Битва на Марне началась 5 сентября. «Сейчас, когда вот-вот начнется сражение, от которого зависит судьба Франции, – заявил Жоффр, выступая перед солдатами, – всем нам следует помнить, что время оглядываться назад прошло; каждое усилие должно быть направлено на наступление и на то, чтобы отбросить врага назад. Войска, которые больше не могут наступать, обязаны любой ценой удерживать захваченные позиции, и лучше умереть, чем пропустить врага». Речь заканчивалась словами: «В сложившихся условиях я не потерплю слабости». На британском участке фронта царило то же чувство исключительной важности этого момента. «Я побывал в расположении частей и видел, как все рады тому, что им придется двигаться вперед, а не назад», – в тот же день записал Смит-Дорриен в своем дневнике.
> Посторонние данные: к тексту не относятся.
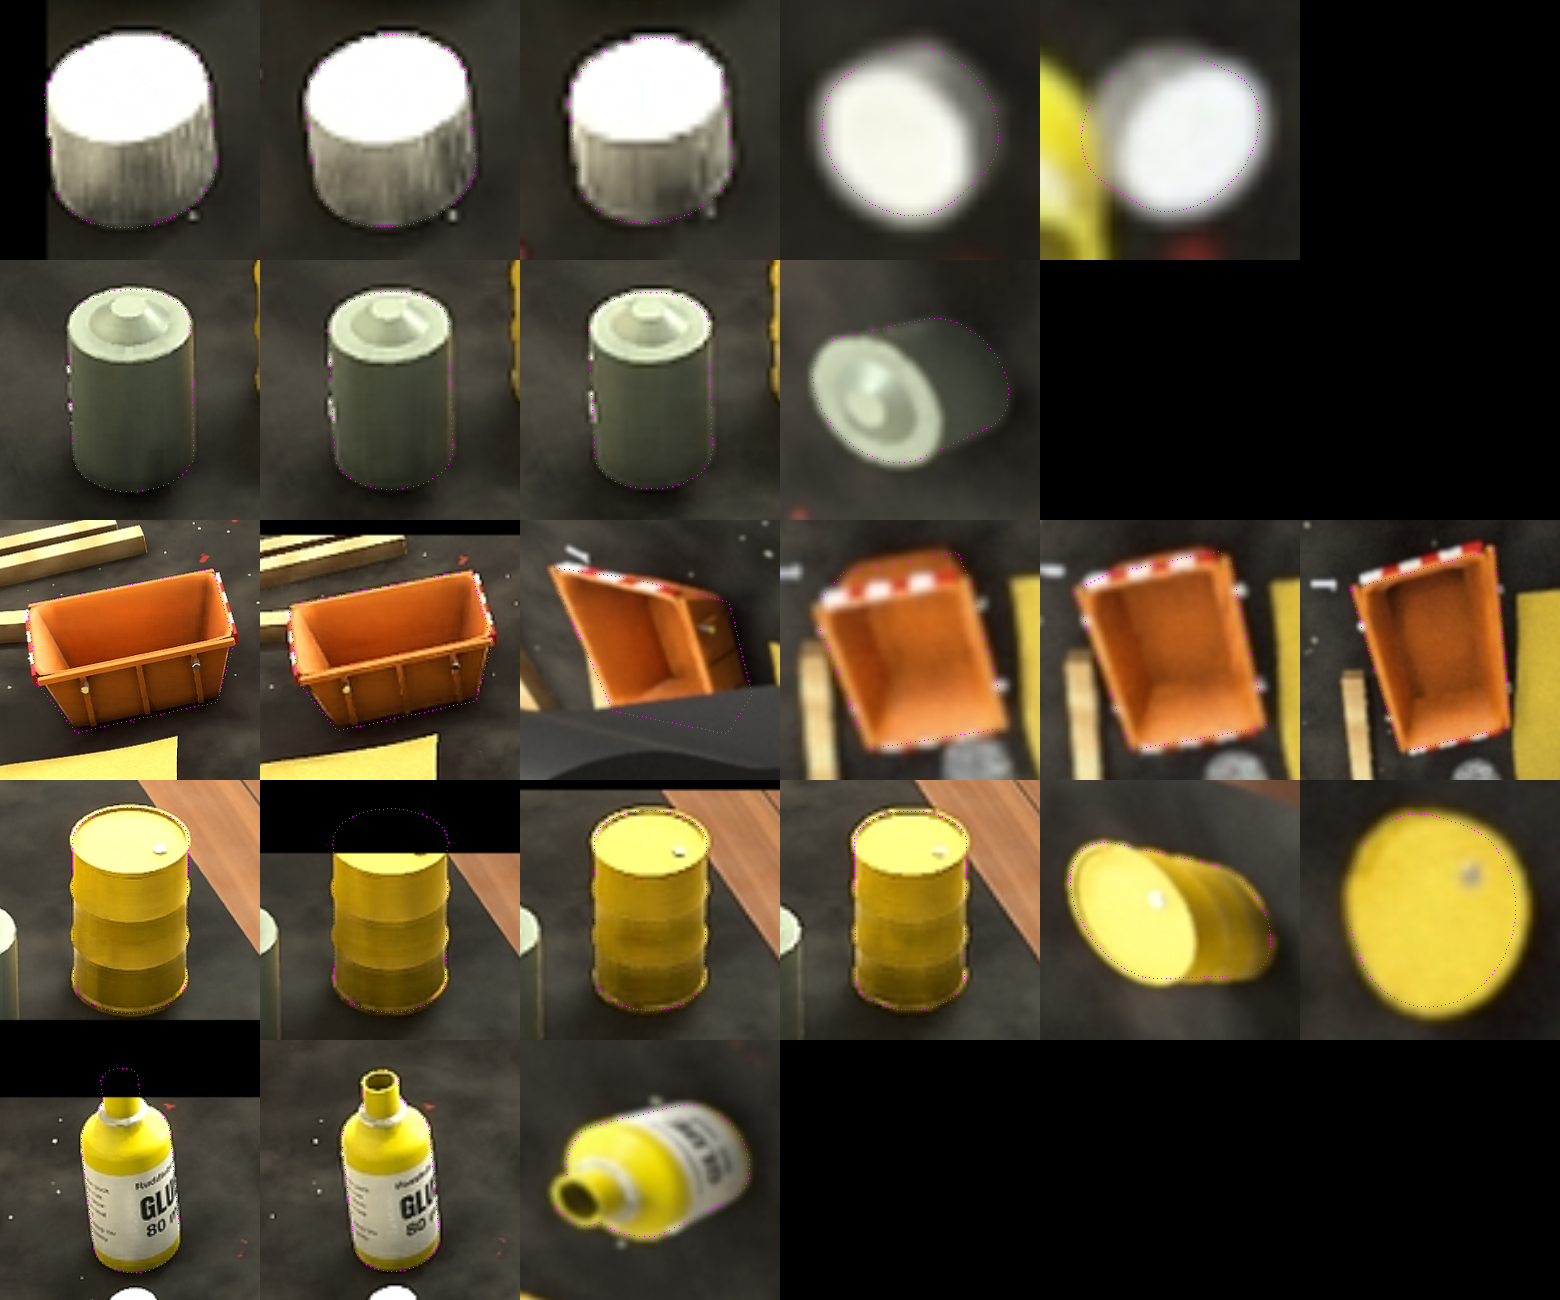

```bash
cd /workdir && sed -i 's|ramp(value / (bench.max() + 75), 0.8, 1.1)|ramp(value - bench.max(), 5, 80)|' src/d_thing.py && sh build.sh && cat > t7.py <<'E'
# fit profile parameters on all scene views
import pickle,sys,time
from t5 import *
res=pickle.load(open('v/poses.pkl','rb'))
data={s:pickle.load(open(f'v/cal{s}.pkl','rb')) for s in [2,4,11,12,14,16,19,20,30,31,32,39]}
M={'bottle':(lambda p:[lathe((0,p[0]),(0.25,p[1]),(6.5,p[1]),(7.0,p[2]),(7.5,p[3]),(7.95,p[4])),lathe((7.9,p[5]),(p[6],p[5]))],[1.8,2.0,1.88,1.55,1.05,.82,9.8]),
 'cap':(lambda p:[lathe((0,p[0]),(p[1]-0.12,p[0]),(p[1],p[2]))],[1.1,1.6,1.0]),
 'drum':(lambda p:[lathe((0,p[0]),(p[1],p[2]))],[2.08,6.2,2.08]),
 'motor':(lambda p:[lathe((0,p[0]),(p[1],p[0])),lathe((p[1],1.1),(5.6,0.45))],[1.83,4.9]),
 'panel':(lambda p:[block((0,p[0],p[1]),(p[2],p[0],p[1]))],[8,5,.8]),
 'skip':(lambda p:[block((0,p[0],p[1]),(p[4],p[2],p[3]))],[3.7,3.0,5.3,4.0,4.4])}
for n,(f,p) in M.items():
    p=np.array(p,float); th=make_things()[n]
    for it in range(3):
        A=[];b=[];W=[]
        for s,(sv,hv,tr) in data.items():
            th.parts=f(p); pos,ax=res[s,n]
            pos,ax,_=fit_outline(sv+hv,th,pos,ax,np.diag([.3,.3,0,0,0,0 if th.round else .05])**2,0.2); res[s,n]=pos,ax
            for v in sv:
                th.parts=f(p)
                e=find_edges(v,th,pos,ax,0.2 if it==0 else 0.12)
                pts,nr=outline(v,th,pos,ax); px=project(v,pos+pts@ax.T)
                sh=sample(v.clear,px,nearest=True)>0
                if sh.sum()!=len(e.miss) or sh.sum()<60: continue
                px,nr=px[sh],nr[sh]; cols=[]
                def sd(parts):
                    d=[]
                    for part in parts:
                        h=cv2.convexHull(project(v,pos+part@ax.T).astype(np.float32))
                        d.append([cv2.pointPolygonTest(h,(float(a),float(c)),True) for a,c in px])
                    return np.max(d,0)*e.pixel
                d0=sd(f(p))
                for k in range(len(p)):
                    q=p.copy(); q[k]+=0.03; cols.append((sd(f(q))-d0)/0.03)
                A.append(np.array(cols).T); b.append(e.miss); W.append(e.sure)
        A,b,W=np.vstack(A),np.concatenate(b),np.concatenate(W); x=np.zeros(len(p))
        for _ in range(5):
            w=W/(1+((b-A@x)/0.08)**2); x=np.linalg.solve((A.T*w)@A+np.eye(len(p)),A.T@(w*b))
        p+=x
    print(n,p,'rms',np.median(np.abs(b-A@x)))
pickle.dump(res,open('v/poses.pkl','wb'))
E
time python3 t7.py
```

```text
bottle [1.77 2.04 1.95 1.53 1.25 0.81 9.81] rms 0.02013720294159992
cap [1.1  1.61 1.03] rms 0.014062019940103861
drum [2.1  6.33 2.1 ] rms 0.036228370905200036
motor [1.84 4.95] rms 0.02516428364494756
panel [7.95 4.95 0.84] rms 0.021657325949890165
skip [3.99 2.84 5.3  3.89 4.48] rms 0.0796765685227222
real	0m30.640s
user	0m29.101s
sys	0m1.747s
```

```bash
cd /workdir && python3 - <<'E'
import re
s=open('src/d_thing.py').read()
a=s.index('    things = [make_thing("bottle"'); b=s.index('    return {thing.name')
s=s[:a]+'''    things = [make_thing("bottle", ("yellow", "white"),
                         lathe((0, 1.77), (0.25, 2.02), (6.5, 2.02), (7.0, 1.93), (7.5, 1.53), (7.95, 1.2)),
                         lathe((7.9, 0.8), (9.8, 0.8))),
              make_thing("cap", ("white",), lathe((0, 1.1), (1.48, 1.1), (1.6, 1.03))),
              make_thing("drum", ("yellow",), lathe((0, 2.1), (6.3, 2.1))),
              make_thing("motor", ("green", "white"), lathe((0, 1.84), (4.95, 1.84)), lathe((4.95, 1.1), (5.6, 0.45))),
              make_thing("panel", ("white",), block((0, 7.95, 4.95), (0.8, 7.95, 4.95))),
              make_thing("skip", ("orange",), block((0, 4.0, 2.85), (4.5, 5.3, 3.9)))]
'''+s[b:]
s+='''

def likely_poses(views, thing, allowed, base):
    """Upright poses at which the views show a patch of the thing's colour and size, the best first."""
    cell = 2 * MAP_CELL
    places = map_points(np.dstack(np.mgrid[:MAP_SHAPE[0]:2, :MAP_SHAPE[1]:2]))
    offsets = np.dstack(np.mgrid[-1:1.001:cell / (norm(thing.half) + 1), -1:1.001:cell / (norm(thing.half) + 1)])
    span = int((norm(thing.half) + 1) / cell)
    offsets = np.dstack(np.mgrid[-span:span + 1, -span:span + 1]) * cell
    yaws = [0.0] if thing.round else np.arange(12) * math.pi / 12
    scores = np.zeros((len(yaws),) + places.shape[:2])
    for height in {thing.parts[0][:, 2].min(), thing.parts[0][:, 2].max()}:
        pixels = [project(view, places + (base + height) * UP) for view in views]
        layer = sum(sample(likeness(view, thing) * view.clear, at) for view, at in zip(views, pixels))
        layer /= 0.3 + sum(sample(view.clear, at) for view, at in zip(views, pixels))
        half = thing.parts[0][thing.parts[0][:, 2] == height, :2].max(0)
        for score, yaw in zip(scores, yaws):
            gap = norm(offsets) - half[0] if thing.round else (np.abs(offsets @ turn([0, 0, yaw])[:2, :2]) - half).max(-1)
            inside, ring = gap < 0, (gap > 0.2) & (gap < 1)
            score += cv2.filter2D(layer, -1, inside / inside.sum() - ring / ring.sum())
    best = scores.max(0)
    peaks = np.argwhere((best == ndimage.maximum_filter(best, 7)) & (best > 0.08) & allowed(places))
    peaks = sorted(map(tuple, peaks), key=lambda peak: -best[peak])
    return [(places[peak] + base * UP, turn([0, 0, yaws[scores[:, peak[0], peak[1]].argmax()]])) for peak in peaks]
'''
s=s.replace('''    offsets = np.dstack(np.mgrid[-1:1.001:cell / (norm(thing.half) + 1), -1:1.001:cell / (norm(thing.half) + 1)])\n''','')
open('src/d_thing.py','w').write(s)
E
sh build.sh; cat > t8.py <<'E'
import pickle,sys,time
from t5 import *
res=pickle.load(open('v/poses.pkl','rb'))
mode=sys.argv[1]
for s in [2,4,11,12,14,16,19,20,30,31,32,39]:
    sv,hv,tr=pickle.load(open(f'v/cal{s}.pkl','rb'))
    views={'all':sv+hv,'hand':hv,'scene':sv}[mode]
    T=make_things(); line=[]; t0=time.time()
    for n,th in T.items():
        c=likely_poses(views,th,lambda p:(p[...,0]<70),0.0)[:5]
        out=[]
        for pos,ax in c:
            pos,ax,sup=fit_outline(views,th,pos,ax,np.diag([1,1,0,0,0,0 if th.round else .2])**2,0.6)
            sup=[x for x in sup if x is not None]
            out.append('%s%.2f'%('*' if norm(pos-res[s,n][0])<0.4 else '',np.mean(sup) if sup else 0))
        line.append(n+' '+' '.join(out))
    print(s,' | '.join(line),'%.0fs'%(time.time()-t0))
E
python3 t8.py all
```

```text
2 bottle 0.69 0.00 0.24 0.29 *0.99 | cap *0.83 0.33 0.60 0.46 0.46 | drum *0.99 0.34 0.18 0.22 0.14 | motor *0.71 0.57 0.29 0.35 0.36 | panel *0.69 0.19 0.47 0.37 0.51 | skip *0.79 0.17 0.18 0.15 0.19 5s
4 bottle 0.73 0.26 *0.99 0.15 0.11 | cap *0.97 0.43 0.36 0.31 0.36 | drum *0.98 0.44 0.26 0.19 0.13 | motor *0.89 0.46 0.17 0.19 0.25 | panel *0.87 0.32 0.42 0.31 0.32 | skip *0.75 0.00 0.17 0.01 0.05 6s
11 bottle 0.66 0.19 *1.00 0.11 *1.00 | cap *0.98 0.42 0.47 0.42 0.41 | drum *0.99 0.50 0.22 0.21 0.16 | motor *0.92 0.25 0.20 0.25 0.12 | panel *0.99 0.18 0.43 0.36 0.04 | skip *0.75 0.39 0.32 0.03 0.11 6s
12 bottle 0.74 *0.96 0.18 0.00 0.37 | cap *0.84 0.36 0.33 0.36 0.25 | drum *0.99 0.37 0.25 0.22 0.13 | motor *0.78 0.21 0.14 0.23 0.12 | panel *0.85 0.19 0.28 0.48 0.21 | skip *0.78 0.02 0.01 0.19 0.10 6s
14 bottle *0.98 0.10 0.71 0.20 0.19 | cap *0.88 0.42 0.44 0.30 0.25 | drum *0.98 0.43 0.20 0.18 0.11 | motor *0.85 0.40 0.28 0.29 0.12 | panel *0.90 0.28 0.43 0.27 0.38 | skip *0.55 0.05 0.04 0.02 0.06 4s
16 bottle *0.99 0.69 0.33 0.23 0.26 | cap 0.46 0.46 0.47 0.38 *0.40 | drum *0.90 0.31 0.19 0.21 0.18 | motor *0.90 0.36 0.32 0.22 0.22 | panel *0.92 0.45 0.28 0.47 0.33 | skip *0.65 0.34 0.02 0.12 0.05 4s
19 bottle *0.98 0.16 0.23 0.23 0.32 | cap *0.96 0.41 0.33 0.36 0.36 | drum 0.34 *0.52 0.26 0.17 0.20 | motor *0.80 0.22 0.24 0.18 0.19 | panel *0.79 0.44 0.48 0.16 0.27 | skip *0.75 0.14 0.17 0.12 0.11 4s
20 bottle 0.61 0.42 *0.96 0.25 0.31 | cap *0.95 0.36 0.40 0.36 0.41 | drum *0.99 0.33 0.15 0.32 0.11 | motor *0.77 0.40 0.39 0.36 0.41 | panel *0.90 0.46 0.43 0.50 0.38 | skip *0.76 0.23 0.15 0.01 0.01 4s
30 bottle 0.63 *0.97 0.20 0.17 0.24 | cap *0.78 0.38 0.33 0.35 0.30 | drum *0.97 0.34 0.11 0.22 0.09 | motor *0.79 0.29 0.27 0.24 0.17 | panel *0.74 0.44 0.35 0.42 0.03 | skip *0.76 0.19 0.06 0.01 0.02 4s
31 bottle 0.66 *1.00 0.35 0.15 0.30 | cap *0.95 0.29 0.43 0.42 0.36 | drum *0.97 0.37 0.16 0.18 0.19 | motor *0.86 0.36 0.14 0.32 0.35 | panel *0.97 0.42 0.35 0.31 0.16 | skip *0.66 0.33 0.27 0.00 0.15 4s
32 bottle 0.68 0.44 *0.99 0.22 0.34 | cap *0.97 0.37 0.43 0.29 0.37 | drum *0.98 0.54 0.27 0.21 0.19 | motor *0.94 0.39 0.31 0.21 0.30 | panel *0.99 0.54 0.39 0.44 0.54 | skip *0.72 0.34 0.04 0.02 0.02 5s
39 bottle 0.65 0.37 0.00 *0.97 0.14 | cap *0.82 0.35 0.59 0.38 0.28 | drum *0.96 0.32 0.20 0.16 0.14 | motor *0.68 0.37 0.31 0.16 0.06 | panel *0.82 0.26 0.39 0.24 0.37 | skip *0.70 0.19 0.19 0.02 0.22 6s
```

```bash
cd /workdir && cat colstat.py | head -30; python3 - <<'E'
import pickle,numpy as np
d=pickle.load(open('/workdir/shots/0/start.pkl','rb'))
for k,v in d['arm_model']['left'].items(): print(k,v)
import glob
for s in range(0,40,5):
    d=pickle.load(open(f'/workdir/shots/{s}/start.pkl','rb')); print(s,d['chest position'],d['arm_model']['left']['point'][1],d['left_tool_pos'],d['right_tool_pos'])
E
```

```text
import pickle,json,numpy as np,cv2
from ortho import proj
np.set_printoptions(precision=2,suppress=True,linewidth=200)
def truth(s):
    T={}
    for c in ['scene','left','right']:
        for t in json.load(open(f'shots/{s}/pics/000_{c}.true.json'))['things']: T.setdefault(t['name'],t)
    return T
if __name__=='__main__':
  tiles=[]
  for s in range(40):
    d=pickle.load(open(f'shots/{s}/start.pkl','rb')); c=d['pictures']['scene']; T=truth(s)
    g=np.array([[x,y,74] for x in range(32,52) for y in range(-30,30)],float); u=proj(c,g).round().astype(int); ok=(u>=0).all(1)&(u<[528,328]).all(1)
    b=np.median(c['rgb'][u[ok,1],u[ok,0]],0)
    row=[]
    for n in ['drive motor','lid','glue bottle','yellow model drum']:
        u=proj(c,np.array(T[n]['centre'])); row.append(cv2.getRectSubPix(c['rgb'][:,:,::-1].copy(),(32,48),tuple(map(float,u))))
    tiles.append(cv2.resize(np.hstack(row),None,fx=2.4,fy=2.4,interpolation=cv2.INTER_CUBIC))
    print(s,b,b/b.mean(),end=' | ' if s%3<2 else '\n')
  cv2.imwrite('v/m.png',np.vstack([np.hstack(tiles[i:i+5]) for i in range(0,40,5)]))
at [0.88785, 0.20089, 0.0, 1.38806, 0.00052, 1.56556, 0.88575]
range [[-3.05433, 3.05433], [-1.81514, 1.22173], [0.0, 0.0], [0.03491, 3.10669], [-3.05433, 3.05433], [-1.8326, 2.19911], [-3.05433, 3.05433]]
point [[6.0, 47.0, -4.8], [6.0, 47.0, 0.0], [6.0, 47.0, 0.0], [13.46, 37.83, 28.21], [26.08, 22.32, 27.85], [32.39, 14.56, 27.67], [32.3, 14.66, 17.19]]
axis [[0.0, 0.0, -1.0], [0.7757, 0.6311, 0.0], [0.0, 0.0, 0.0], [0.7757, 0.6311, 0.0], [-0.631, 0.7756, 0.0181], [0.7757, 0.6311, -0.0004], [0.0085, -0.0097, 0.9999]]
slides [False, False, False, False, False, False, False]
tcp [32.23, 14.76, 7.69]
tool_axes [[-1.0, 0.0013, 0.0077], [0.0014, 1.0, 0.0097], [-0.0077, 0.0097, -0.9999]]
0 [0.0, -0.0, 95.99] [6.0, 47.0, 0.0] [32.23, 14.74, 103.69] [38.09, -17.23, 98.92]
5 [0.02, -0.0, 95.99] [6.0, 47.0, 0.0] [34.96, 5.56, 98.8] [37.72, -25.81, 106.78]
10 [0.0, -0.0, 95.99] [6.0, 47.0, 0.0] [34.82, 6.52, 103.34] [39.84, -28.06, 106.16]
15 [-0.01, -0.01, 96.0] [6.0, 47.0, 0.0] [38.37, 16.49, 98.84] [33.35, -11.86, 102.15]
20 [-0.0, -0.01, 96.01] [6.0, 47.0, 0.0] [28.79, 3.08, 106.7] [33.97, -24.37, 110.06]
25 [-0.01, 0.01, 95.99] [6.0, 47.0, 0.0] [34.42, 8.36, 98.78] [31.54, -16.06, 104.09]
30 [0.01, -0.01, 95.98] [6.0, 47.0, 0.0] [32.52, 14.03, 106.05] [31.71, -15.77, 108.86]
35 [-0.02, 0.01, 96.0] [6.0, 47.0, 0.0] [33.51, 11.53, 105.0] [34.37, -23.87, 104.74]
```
Ближе всего к Парижу, между Сеной и Марной, находился Британский экспедиционный корпус. Германские приказы звучали лаконично: «Если встретите британцев, они должны быть отброшены». Но именно британцы отбросили немцев и в тот день, и в восемь последующих. Кавалерия быстро наступала на север, вести разведку помогали велосипедные патрули и аэропланы. Пехоту, следовавшую за конными войсками, поразило отсутствие сопротивления со стороны противника. «Вдохновляющие признаки того, что враг деморализован, виднелись повсюду, – вспоминал генерал Эдмондс. – Вдоль дорог валялись пустые бутылки, и местные жители говорили, что среди немцев много пьяных. В самом деле, британские ездовые, проверяя окрестные стога, обнаружили в окрестных стогах мертвецки пьяных немецких солдат, прятавшихся под слоем сена.